Castiel turned and watched back. "Because people from opposite ends of town died at the same time. It could not cover that distance so rapidly."
The elder Winchester made a sound at that, seeming to appreciate the clever if damning deduction. He turned his eyes away and started looking around at the wreckage. A troubled expression settled on his face.
"Why are they all still here?" Dean breathed to no one in particular. "Shouldn't this place be, I dunno, cleaned up?"
"Evidence," Castiel's voice dropped heavy in the air. "Many people have been here already, taking photos and putting things in small bags. They'll be coming back to catalog the bodies. We shouldn't be here when they arrive."

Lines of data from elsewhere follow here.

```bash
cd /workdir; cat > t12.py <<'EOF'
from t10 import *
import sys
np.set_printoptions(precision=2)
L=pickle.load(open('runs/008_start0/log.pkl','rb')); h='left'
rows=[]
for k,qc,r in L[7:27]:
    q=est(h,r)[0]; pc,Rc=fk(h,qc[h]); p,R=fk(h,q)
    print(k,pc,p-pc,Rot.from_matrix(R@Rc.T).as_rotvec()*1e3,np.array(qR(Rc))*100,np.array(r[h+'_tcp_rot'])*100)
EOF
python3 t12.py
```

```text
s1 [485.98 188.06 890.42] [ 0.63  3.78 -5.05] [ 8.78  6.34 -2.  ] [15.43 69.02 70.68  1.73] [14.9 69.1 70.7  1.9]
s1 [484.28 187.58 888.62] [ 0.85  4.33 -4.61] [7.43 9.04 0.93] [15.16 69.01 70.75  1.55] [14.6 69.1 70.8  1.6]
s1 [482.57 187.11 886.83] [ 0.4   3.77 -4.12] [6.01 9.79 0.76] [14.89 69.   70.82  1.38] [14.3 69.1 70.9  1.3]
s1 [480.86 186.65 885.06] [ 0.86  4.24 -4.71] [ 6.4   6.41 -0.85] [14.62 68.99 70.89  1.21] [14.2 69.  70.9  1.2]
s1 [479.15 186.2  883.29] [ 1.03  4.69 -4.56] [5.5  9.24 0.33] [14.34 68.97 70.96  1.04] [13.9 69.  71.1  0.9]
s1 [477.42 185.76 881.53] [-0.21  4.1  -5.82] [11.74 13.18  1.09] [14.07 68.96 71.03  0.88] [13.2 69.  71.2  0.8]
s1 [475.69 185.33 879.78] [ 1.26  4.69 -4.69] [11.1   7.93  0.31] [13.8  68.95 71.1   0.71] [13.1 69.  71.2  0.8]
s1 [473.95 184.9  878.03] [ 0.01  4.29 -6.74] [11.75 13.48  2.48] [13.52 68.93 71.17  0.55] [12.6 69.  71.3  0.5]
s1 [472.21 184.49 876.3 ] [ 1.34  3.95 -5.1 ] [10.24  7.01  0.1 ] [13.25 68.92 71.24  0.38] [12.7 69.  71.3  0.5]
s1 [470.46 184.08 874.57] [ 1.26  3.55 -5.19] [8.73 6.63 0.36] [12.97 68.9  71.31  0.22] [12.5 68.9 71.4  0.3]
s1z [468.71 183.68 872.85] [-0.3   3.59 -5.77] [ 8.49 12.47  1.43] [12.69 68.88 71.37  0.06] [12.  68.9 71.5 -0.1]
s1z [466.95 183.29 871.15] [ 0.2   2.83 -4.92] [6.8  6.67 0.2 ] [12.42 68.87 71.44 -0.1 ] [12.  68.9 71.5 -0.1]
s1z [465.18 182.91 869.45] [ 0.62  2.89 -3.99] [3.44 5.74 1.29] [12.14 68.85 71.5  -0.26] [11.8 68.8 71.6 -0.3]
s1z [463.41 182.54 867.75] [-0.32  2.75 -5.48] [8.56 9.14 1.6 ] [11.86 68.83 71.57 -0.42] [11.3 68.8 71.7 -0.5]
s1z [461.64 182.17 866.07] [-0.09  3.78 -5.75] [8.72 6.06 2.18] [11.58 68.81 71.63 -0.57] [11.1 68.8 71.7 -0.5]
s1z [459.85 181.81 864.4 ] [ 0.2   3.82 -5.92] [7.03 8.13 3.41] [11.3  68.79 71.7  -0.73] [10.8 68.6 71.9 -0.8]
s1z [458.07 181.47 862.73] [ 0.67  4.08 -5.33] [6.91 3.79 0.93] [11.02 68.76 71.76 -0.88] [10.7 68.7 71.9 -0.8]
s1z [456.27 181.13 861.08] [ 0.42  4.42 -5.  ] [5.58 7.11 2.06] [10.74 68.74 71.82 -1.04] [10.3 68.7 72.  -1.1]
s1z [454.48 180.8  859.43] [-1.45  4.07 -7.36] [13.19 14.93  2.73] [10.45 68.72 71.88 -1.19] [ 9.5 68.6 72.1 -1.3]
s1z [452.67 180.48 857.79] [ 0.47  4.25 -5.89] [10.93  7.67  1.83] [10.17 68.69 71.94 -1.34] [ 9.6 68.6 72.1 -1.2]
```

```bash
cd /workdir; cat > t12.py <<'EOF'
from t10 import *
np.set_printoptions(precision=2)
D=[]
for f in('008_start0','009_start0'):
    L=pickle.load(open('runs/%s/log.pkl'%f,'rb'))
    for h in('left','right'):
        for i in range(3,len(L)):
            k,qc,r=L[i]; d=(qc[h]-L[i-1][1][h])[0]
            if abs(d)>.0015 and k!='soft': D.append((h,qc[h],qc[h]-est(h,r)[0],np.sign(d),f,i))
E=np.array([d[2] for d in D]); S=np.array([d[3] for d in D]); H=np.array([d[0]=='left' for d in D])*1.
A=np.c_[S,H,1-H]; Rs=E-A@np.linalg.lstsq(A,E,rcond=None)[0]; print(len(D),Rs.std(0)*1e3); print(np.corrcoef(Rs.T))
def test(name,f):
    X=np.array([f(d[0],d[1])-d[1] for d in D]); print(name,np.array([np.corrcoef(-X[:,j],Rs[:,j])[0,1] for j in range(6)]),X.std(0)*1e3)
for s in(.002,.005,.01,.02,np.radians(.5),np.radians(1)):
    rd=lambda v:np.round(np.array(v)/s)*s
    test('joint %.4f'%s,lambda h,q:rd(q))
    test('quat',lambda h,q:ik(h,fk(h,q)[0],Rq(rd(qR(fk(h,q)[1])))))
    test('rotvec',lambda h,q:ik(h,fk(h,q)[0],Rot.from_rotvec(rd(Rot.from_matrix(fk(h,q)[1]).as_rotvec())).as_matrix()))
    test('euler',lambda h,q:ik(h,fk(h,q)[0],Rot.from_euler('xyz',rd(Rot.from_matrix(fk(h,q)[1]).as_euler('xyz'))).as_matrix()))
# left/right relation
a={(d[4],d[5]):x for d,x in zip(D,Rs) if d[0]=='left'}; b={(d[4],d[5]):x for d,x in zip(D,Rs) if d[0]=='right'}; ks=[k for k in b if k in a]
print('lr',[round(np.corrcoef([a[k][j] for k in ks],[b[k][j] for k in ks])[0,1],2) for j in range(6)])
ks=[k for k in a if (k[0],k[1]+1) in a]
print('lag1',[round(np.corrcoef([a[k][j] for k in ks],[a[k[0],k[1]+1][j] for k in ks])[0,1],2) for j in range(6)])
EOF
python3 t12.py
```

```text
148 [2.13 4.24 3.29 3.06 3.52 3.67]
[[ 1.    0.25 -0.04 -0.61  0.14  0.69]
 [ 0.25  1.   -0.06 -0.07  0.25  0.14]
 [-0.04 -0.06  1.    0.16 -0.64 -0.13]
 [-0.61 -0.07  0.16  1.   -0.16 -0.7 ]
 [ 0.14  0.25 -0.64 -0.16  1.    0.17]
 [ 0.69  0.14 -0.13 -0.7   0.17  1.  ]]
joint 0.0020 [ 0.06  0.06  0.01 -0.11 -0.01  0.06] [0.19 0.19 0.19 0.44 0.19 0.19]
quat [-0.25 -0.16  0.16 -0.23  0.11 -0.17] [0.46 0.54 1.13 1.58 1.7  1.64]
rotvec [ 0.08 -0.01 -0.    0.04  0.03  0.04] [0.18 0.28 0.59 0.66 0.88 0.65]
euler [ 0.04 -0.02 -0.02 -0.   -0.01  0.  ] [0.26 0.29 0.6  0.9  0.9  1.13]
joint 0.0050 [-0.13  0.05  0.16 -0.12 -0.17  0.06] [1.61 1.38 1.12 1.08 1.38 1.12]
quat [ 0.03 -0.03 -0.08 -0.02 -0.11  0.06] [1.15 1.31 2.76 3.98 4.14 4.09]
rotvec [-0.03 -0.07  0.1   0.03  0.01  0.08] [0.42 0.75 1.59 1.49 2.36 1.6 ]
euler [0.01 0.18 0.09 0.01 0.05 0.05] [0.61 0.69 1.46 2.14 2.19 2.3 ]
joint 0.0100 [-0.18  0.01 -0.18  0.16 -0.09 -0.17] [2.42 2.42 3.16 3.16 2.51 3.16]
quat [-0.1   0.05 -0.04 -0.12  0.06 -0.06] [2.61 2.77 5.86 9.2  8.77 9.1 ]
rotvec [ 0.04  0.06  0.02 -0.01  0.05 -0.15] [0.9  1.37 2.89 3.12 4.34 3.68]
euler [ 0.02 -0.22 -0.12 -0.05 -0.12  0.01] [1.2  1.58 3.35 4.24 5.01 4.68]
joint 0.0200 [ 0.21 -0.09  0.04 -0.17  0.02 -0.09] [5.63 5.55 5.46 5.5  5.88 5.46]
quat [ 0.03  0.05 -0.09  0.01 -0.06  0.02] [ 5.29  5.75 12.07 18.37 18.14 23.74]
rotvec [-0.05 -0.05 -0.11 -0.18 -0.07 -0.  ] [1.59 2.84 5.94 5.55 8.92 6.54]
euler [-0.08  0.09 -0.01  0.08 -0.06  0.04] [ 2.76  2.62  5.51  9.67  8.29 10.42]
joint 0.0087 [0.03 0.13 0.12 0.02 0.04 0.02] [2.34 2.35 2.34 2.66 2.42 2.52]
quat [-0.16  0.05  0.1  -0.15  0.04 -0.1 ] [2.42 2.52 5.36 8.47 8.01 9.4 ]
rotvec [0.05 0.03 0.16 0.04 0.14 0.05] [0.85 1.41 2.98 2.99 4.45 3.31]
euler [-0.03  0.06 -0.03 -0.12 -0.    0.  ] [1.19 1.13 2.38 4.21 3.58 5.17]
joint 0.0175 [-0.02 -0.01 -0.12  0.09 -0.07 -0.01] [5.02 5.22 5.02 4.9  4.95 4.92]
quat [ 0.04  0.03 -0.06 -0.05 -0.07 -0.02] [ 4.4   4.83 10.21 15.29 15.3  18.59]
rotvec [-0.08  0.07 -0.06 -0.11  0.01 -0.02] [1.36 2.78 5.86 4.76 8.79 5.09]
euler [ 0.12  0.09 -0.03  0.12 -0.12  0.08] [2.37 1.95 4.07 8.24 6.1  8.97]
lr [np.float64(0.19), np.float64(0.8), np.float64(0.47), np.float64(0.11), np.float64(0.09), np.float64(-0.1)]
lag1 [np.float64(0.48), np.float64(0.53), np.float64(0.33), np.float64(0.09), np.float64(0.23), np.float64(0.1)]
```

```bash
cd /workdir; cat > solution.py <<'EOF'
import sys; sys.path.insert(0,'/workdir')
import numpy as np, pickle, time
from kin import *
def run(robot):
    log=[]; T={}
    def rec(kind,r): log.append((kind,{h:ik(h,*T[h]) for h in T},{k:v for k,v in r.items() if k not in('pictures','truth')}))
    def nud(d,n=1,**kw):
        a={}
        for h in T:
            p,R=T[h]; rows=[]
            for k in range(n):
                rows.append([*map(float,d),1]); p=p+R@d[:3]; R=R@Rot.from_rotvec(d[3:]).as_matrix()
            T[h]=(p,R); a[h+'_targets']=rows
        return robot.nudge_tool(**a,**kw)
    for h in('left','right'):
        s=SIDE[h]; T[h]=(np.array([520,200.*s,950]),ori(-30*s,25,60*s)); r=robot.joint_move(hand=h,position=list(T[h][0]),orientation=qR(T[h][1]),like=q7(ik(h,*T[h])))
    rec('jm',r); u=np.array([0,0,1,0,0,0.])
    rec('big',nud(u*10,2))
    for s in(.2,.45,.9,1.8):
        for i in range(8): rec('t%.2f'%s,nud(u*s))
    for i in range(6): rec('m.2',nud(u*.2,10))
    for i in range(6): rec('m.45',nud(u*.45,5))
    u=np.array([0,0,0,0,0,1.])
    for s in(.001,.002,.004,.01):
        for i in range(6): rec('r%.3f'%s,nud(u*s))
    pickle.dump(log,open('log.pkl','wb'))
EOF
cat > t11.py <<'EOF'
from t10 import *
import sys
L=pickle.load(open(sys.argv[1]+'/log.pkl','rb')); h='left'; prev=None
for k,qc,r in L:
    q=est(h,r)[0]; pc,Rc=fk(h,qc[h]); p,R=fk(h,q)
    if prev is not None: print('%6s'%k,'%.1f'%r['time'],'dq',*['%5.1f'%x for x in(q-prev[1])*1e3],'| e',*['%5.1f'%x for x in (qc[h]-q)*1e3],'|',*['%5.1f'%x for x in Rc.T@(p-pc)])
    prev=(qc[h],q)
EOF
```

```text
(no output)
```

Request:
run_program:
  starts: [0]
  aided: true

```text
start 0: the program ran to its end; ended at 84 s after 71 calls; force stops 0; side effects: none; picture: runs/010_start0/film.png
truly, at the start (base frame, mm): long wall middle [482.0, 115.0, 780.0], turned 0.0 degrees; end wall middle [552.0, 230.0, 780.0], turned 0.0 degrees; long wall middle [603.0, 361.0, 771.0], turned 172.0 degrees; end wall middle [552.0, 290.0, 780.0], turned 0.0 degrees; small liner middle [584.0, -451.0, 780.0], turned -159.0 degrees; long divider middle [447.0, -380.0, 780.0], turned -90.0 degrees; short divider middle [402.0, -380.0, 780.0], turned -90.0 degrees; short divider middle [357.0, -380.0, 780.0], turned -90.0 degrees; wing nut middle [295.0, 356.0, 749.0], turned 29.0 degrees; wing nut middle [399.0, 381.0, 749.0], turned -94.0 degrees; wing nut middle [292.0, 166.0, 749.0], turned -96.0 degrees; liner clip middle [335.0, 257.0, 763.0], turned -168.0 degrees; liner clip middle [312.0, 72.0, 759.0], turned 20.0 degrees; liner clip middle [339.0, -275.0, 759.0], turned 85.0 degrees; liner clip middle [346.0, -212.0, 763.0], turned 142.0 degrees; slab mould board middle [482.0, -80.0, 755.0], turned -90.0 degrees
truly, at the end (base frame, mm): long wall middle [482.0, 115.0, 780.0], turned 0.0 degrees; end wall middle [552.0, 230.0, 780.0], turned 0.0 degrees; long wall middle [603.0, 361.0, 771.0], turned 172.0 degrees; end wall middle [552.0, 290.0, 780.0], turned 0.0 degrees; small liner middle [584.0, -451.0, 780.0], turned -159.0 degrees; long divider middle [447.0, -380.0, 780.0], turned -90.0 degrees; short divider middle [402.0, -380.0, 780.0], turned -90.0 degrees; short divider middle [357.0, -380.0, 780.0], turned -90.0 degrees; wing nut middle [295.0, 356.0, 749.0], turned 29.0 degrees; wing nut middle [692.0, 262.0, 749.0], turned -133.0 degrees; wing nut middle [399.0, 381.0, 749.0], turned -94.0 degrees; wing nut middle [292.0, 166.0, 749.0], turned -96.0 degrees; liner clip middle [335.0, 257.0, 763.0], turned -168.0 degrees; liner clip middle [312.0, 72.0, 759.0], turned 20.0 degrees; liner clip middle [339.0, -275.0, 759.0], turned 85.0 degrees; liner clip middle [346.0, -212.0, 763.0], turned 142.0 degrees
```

Sam gave the ER a baleful, hopeless look and found himself staring at the receptionist again. Her head had nearly crashed into a glass of water on her desk. He could see her nose distorted by the refraction.
Struck, he looked up sharply.
"Water supply."
And Dean's eyes flashed as he nodded in confirmation. "They've got city water, so there's gotta be a central pumping station. Cas?" Dean turned an expectant look the angel's way, and Sam scurried over so as not to get left behind.
"Slagle's Run Raw Water Pumping Station." Cas frowned at them both. "But Dean, I don't think---"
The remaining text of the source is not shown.